From what I’ve been learning in reading the work of Dr. Bruce Lipton and Dr. Mario Martinez, our beliefs also have a big impact on our health. Dr. Martinez writes a great deal about the impact of our beliefs about our aging—certainly something that’s relevant for me as I get older. People who buy into the belief that life is “essentially over” at 60 or 65, he says (with a good bit of scientific data to support the statement) will almost always live shorter and much less rewarding lives. Those who believe that life can continue to get better as they mature, and that there’s much left to learn and do and contribute, are meaningfully more likely to live to past a hundred. As artist Christine Mason Miller writes, “At any given moment you have the power to say: this is not how my story will end.”
If you want a bit of an artistic insight, as well as some additional evidence, on that last bit, check this statement from the amazing artist Eva Zeisel who said, “No creative thought or created thing grows out of a negative impulse. A negative impulse is always frustrating. … No negative impulse can work, can produce any happy creation. Only a positive one.” Zeisel, by the way, lived to be 105, and she was designing pretty much up to the day she died.

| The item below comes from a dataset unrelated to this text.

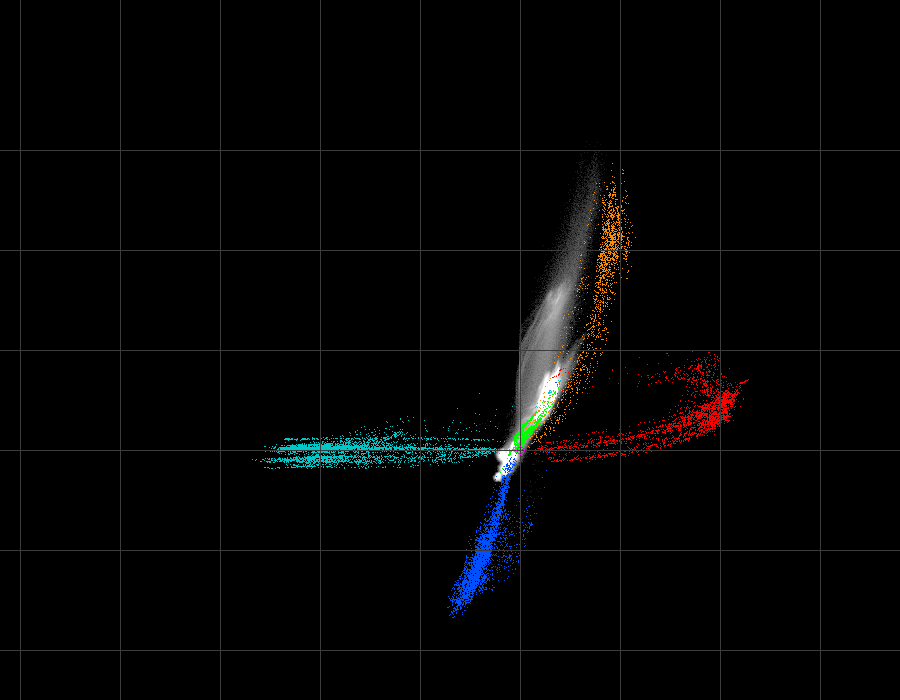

I was reminded of the tragedy that negative beliefs can cause when I read this beautifully touching piece by Syrian poet Amineh Abou Kerech. It’s called, “Can Anyone Teach Me How to Make a Homeland?”
I’m trying to design a country
that will go with my poetry
and not get in the way when I’m thinking,
where soldiers don’t walk over my face.
I’m trying to design a country
which will be worthy of me if I’m ever a poet
and make allowances if I burst into tears.
I’m trying to design a City
of Love, Peace, Concord and Virtue,
free of mess, war, wreckage and misery.
What I’ve come to understand, in the spirit of Natural Laws, is that if we want to design that sustainable, loving, peaceful country—or company or community—of the sort Ms. Kerech is seeking, it must be based on positive beliefs.
The proof of all this, I believe, is in how we put the principles at play to work every day in our personal lives and in our organizations. Our new Statement of Beliefs is one very productive way to do that at work. Every belief on the list is positive. All of us at Zingerman’s, me included, have much to do to make it an everyday reality, but the more we do, it is clear to me, the more we honor Natural Law #16, the better our work and our lives are likely to go. The Statement of Beliefs is one part (along with vision, mission, and values) of a real-life answer to the question asked in the title of Ms. Kerech’s poem. The beliefs we were brought up with are what they are; but what we do going forward is up to us. As Margaret Wheatley writes, “It’s not differences that divide us. It’s our judgments about each other that do.”